The Nullabor lives up to it's name on the
east side of the state border but literally
as soon as you enter WA, there are trees
again - stunted often, but trees
nonetheless.

The Great Western Woodland is starting to be
talked about on brochures and tourist information
sites (and probably lots of other places)
but it hadn't entered my consciousness. This
woodland has lovely graceful trees with park
like open country between, sandy at this
time of year but covered with wildflowers
and heaths after the rains. It stretches for
an incredible distance, further than across
Western Europe; and like the tropical
rainforest has many, many different species
of plants and animals, insects and
birds, many not yet named by Europeans. At
the edges of the wheatbelt in WA where large
tracts have been cleared for cereal
cropping, I wonder what we have destroyed.
West
Australians often refer to themselves and "
the rest of Australia" as if we are
completely separate.

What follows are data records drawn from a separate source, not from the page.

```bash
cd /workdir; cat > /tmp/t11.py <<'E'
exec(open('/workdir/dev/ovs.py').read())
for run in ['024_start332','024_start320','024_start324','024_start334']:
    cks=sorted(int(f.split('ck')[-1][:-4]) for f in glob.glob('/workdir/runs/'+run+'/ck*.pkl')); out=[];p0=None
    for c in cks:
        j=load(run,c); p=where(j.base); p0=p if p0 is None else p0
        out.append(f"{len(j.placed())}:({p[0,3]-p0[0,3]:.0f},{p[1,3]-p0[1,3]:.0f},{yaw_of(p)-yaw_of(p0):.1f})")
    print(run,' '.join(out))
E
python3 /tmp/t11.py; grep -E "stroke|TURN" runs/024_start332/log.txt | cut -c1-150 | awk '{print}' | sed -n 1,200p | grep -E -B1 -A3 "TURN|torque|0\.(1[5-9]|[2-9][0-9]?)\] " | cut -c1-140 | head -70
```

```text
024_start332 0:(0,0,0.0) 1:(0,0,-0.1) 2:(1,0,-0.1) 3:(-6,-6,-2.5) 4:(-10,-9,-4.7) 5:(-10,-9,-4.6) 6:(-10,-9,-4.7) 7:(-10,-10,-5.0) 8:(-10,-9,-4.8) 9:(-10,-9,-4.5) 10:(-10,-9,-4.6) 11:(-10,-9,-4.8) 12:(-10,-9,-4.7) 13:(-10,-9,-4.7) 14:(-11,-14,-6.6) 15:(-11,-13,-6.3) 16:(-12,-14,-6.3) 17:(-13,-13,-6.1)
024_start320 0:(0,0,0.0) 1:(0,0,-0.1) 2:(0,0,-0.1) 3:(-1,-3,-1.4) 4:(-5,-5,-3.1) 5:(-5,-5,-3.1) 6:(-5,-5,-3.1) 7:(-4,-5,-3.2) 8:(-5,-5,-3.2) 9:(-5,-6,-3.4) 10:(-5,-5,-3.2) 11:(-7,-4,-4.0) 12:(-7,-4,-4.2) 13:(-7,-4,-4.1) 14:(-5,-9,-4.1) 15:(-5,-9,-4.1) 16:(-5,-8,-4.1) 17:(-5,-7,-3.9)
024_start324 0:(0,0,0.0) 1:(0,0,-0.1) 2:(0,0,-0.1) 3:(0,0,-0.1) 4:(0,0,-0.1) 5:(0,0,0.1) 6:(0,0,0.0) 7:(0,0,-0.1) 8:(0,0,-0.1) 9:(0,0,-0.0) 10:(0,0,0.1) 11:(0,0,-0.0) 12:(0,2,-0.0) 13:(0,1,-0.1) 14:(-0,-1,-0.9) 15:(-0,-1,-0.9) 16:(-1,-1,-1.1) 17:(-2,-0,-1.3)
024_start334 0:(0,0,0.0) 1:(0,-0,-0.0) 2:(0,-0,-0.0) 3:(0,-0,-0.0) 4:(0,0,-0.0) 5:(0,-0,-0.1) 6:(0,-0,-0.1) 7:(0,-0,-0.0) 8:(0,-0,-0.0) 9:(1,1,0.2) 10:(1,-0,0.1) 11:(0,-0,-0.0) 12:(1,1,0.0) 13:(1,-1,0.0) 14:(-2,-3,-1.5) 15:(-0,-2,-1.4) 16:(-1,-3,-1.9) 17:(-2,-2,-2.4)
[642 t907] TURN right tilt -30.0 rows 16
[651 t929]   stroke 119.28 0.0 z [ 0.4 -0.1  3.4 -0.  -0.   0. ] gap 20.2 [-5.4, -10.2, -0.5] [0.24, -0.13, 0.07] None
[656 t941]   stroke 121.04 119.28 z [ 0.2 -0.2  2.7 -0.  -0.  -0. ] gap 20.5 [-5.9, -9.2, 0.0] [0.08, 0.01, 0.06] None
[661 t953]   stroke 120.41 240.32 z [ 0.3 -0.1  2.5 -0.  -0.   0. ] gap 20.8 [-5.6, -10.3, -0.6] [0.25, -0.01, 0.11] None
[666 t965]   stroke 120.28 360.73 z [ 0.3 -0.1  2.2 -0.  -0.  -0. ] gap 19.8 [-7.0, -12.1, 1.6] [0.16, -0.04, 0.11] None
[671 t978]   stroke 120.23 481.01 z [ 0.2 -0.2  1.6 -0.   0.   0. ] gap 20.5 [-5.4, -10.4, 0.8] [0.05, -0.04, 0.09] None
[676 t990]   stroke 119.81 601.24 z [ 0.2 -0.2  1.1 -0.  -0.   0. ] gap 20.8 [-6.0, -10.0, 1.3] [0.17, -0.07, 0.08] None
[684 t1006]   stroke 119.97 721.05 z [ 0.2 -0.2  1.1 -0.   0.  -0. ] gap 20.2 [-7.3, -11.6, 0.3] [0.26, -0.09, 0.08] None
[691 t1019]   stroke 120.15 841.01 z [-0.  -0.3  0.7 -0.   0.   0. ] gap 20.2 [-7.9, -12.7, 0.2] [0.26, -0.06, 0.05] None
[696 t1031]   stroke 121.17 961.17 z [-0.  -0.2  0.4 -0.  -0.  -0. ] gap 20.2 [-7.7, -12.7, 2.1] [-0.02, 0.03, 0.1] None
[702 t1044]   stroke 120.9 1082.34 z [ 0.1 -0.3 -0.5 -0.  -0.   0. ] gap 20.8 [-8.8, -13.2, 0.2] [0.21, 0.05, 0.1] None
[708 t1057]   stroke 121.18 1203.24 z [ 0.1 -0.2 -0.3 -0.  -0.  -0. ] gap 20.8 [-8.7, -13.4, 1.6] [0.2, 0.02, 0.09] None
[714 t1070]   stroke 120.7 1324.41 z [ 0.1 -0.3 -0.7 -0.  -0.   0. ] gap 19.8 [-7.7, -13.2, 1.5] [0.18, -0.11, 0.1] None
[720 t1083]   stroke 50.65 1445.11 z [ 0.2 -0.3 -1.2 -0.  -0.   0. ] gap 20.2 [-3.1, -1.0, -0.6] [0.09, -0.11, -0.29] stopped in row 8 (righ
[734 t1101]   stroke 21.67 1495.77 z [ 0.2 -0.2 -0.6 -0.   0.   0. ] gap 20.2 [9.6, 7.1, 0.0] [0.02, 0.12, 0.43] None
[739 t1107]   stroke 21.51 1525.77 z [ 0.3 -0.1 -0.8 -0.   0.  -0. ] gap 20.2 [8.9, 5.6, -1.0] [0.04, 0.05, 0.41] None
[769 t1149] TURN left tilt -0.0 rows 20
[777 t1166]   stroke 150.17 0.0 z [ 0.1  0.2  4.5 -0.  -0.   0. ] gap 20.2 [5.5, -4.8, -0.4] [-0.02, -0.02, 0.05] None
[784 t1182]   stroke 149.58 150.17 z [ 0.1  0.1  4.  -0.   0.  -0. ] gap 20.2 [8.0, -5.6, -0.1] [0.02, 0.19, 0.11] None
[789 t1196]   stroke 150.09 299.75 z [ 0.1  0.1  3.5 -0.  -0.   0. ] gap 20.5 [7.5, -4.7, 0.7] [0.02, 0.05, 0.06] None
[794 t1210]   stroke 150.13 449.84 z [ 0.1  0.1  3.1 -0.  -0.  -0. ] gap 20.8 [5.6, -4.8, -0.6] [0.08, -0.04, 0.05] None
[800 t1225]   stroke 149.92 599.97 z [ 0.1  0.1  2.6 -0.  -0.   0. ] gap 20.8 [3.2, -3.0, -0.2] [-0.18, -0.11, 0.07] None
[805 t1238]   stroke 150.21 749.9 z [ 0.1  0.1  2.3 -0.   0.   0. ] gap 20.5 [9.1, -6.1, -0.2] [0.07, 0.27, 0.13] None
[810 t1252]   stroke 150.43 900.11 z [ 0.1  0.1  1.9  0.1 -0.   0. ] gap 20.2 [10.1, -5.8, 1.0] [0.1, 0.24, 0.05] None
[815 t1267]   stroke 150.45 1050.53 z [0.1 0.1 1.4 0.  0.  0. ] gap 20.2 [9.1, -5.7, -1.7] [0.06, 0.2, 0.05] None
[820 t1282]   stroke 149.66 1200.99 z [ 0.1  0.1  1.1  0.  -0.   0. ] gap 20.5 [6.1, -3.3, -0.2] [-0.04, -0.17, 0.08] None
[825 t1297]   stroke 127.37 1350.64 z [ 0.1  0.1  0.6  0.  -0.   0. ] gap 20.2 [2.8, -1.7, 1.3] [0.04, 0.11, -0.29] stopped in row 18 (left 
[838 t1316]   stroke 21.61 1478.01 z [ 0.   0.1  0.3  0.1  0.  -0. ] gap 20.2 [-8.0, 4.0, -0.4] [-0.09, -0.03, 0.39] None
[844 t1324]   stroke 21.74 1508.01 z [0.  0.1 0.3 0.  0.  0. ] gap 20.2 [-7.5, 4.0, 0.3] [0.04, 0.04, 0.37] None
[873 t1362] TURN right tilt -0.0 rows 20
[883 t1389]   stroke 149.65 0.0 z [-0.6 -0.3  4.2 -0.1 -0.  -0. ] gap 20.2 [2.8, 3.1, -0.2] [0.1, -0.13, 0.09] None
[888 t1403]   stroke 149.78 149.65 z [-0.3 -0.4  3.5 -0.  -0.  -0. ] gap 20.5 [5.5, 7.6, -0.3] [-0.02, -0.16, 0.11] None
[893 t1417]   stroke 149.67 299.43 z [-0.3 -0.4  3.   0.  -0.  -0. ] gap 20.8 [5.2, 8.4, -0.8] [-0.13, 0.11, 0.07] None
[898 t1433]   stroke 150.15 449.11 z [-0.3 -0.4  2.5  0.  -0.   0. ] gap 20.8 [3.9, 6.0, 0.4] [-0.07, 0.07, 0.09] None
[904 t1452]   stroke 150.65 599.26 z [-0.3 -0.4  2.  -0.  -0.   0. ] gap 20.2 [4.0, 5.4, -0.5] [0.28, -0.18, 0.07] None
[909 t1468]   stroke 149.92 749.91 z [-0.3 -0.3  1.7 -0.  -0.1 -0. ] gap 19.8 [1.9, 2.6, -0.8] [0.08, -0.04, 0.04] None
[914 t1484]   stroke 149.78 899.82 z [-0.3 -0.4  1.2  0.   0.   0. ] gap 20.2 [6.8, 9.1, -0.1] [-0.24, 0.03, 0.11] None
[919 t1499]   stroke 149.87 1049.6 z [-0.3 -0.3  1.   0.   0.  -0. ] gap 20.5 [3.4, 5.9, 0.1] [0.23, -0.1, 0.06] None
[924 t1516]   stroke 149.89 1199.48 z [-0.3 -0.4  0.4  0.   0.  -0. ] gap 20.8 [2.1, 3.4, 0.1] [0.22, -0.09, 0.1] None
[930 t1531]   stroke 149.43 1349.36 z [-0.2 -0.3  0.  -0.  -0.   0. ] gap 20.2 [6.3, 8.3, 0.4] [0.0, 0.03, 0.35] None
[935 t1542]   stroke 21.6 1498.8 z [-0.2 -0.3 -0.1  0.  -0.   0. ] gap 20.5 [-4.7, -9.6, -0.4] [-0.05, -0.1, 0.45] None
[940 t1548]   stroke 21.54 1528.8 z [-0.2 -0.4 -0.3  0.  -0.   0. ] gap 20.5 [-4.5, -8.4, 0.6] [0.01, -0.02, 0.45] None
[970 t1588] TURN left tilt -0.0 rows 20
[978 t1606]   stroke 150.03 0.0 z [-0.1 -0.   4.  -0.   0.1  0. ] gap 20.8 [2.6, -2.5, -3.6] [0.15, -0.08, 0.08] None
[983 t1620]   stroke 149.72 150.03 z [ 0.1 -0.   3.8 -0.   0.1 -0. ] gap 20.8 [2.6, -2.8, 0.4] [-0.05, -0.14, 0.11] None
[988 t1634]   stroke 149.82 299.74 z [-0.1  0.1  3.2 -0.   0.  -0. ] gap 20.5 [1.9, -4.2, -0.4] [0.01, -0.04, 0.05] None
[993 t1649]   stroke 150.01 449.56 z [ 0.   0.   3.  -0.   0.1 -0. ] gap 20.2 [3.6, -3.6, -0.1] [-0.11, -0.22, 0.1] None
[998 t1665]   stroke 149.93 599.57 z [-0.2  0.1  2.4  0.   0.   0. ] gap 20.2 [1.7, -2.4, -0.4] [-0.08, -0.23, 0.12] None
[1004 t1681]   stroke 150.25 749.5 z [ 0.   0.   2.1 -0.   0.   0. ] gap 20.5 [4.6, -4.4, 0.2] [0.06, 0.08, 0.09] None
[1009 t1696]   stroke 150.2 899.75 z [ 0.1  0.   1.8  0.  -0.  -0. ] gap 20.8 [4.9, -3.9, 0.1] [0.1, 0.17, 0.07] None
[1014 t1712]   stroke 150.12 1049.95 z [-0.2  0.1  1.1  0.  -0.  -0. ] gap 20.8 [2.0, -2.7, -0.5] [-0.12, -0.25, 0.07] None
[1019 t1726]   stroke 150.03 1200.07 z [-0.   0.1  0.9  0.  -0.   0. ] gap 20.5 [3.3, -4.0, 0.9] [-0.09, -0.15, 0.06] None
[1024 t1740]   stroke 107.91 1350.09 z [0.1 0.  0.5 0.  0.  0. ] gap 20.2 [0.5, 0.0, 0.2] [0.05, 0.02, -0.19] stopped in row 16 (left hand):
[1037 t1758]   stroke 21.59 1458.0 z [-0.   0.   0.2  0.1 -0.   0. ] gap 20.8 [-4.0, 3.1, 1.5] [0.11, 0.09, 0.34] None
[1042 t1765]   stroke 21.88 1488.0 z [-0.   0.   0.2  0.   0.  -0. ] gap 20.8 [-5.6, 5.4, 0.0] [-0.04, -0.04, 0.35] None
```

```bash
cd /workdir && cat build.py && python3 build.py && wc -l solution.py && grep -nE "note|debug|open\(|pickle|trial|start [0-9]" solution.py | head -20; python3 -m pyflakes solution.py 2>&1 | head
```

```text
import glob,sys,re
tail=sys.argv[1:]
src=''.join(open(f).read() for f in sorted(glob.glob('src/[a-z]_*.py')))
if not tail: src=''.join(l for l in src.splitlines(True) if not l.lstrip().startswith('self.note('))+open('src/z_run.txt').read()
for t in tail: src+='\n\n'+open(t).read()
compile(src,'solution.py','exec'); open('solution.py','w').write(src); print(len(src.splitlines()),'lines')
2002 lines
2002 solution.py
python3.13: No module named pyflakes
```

When I think about how
the media report events in both places, I
can understand their sense of being ignored
by the eastern states. Who remembers the
bushfires of 3 years ago which burnt
millions and millions of hectares of the
woodland? Norseman was completely cut off
for 6 weeks and I wonder if it even
was reported in the east. You certainly
can't miss the size of the fire's impact
when you drive through it.

Likewise, I suspect I have an Easterners
understanding of the mineral wealth of WA.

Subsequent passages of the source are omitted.